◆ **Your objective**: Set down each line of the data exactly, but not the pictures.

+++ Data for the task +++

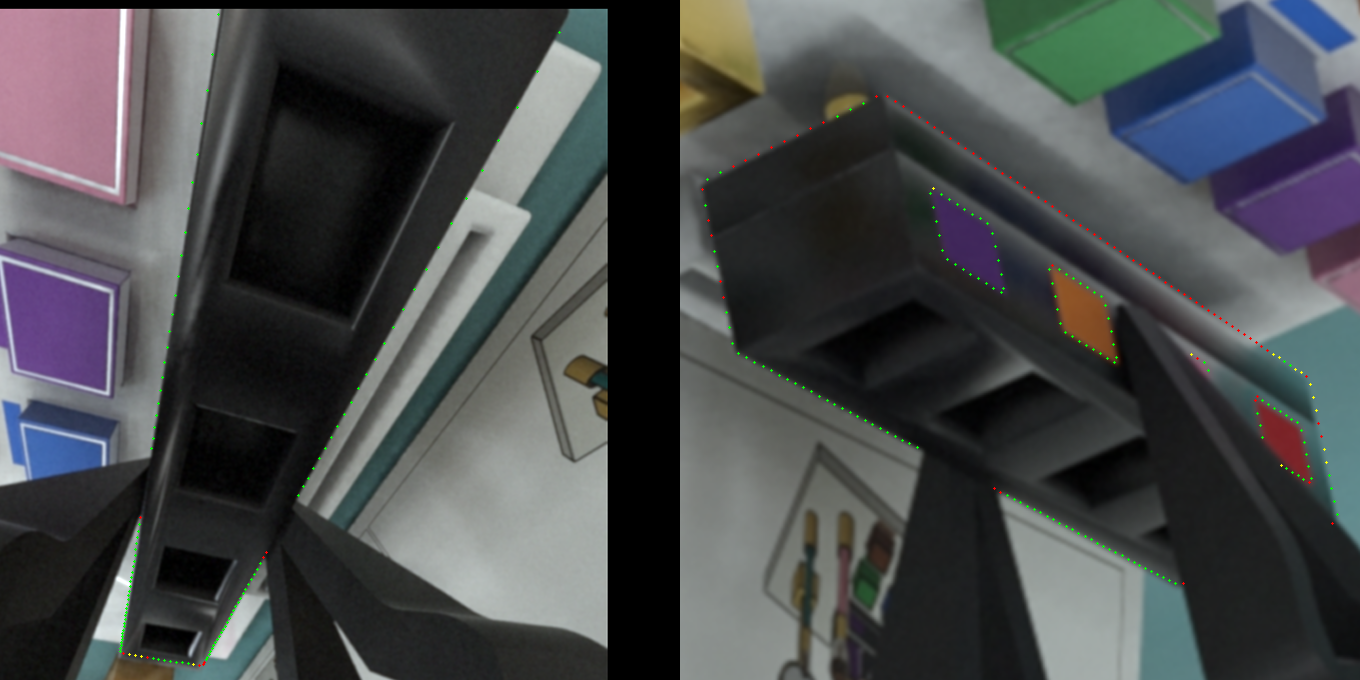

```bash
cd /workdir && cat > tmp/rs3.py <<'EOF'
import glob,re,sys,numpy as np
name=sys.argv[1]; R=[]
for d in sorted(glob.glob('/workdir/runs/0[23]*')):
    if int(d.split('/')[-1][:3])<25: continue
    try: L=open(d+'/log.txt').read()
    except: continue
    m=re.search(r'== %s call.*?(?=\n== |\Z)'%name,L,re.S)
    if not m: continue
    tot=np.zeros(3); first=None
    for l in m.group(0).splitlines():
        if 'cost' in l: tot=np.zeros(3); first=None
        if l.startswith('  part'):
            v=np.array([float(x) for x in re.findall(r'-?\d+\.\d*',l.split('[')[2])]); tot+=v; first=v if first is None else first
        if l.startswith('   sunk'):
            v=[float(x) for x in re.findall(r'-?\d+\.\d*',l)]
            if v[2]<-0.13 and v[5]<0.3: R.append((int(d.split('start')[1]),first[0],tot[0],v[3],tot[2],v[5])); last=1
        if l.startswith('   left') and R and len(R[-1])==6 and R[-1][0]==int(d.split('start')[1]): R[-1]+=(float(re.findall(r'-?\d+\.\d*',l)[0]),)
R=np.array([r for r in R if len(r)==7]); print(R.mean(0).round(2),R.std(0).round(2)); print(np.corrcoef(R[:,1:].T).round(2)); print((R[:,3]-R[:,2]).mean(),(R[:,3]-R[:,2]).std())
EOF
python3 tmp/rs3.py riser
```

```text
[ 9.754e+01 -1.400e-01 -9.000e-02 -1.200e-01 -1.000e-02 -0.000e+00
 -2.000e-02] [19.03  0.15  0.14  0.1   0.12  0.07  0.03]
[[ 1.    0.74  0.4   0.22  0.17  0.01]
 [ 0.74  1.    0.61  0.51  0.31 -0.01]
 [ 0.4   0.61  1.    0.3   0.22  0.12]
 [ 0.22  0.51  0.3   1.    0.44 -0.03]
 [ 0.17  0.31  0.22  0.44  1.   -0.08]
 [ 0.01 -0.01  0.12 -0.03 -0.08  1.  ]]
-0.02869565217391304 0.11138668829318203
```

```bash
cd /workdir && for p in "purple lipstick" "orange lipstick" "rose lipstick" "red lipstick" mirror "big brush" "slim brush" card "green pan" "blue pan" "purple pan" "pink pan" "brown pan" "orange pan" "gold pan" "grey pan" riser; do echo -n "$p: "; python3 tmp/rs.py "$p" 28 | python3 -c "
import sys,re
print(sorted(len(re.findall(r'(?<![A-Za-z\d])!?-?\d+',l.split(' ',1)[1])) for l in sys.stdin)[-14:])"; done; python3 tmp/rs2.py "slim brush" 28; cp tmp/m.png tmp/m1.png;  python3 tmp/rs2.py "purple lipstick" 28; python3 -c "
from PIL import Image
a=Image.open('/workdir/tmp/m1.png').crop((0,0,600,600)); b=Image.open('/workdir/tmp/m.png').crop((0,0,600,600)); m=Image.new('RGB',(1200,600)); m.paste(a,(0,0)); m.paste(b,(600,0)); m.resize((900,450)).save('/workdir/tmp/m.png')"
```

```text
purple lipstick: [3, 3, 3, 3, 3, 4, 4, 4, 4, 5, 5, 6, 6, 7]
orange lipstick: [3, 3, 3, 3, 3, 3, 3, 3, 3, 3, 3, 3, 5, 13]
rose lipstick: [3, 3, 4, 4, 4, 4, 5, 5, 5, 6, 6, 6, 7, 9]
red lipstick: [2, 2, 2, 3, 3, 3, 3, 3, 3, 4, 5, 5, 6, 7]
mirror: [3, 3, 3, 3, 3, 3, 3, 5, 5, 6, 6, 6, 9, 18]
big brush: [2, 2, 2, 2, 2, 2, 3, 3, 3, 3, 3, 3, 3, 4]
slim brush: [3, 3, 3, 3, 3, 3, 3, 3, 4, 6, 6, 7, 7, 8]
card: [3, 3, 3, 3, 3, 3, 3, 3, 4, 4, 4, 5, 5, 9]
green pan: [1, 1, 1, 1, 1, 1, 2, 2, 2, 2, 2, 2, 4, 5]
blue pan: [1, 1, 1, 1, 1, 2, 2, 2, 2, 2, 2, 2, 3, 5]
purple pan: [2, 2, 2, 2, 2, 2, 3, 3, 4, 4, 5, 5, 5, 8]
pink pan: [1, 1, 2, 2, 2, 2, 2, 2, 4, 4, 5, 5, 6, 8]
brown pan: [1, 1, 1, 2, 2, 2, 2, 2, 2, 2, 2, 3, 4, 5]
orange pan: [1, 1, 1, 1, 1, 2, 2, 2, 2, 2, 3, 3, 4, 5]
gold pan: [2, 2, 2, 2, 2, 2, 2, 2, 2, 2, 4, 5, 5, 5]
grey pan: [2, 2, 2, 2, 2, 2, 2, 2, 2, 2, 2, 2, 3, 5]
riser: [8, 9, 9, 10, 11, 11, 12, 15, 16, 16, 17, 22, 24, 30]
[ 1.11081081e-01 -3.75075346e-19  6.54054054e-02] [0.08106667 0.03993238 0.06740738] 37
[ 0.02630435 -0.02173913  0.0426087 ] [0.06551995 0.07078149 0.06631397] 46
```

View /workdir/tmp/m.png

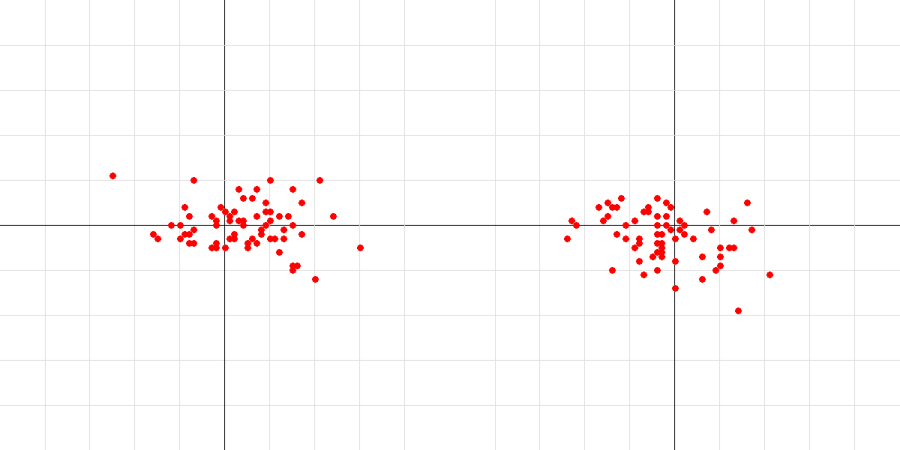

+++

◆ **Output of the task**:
```bash
cd /workdir && cat > tmp/rs3.py <<'EOF'
import glob,re,sys,numpy as np
name=sys.argv[1]; R=[]
for d in sorted(glob.glob('/workdir/runs/0[23]*')):
    if int(d.split('/')[-1][:3])<25: continue
    try: L=open(d+'/log.txt').read()
    except: continue
    m=re.search(r'== %s call.*?(?=\n== |\Z)'%name,L,re.S)
    if not m: continue
    tot=np.zeros(3); first=None
    for l in m.group(0).splitlines():
        if 'cost' in l: tot=np.zeros(3); first=None
        if l.startswith('  part'):
            v=np.array([float(x) for x in re.findall(r'-?\d+\.\d*',l.split('[')[2])]); tot+=v; first=v if first is None else first
        if l.startswith('   sunk'):
            v=[float(x) for x in re.findall(r'-?\d+\.\d*',l)]
            if v[2]<-0.13 and v[5]<0.3: R.append((int(d.split('start')[1]),first[0],tot[0],v[3],tot[2],v[5])); last=1
        if l.startswith('   left') and R and len(R[-1])==6 and R[-1][0]==int(d.split('start')[1]): R[-1]+=(float(re.findall(r'-?\d+\.\d*',l)[0]),)
R=np.array([r for r in R if len(r)==7]); print(R.mean(0).round(2),R.std(0).round(2)); print(np.corrcoef(R[:,1:].T).round(2)); print((R[:,3]-R[:,2]).mean(),(R[:,3]-R[:,2]).std())
EOF
python3 tmp/rs3.py riser
```

```text
[ 9.754e+01 -1.400e-01 -9.000e-02 -1.200e-01 -1.000e-02 -0.000e+00
 -2.000e-02] [19.03  0.15  0.14  0.1   0.12  0.07  0.03]
[[ 1.    0.74  0.4   0.22  0.17  0.01]
 [ 0.74  1.    0.61  0.51  0.31 -0.01]
 [ 0.4   0.61  1.    0.3   0.22  0.12]
 [ 0.22  0.51  0.3   1.    0.44 -0.03]
 [ 0.17  0.31  0.22  0.44  1.   -0.08]
 [ 0.01 -0.01  0.12 -0.03 -0.08  1.  ]]
-0.02869565217391304 0.11138668829318203
```

```bash
cd /workdir && for p in "purple lipstick" "orange lipstick" "rose lipstick" "red lipstick" mirror "big brush" "slim brush" card "green pan" "blue pan" "purple pan" "pink pan" "brown pan" "orange pan" "gold pan" "grey pan" riser; do echo -n "$p: "; python3 tmp/rs.py "$p" 28 | python3 -c "
import sys,re
print(sorted(len(re.findall(r'(?<![A-Za-z\d])!?-?\d+',l.split(' ',1)[1])) for l in sys.stdin)[-14:])"; done; python3 tmp/rs2.py "slim brush" 28; cp tmp/m.png tmp/m1.png;  python3 tmp/rs2.py "purple lipstick" 28; python3 -c "
from PIL import Image
a=Image.open('/workdir/tmp/m1.png').crop((0,0,600,600)); b=Image.open('/workdir/tmp/m.png').crop((0,0,600,600)); m=Image.new('RGB',(1200,600)); m.paste(a,(0,0)); m.paste(b,(600,0)); m.resize((900,450)).save('/workdir/tmp/m.png')"
```

```text
purple lipstick: [3, 3, 3, 3, 3, 4, 4, 4, 4, 5, 5, 6, 6, 7]
orange lipstick: [3, 3, 3, 3, 3, 3, 3, 3, 3, 3, 3, 3, 5, 13]
rose lipstick: [3, 3, 4, 4, 4, 4, 5, 5, 5, 6, 6, 6, 7, 9]
red lipstick: [2, 2, 2, 3, 3, 3, 3, 3, 3, 4, 5, 5, 6, 7]
mirror: [3, 3, 3, 3, 3, 3, 3, 5, 5, 6, 6, 6, 9, 18]
big brush: [2, 2, 2, 2, 2, 2, 3, 3, 3, 3, 3, 3, 3, 4]
slim brush: [3, 3, 3, 3, 3, 3, 3, 3, 4, 6, 6, 7, 7, 8]
card: [3, 3, 3, 3, 3, 3, 3, 3, 4, 4, 4, 5, 5, 9]
green pan: [1, 1, 1, 1, 1, 1, 2, 2, 2, 2, 2, 2, 4, 5]
blue pan: [1, 1, 1, 1, 1, 2, 2, 2, 2, 2, 2, 2, 3, 5]
purple pan: [2, 2, 2, 2, 2, 2, 3, 3, 4, 4, 5, 5, 5, 8]
pink pan: [1, 1, 2, 2, 2, 2, 2, 2, 4, 4, 5, 5, 6, 8]
brown pan: [1, 1, 1, 2, 2, 2, 2, 2, 2, 2, 2, 3, 4, 5]
orange pan: [1, 1, 1, 1, 1, 2, 2, 2, 2, 2, 3, 3, 4, 5]
gold pan: [2, 2, 2, 2, 2, 2, 2, 2, 2, 2, 4, 5, 5, 5]
grey pan: [2, 2, 2, 2, 2, 2, 2, 2, 2, 2, 2, 2, 3, 5]
riser: [8, 9, 9, 10, 11, 11, 12, 15, 16, 16, 17, 22, 24, 30]
[ 1.11081081e-01 -3.75075346e-19  6.54054054e-02] [0.08106667 0.03993238 0.06740738] 37
[ 0.02630435 -0.02173913  0.0426087 ] [0.06551995 0.07078149 0.06631397] 46
```

View /workdir/tmp/m.png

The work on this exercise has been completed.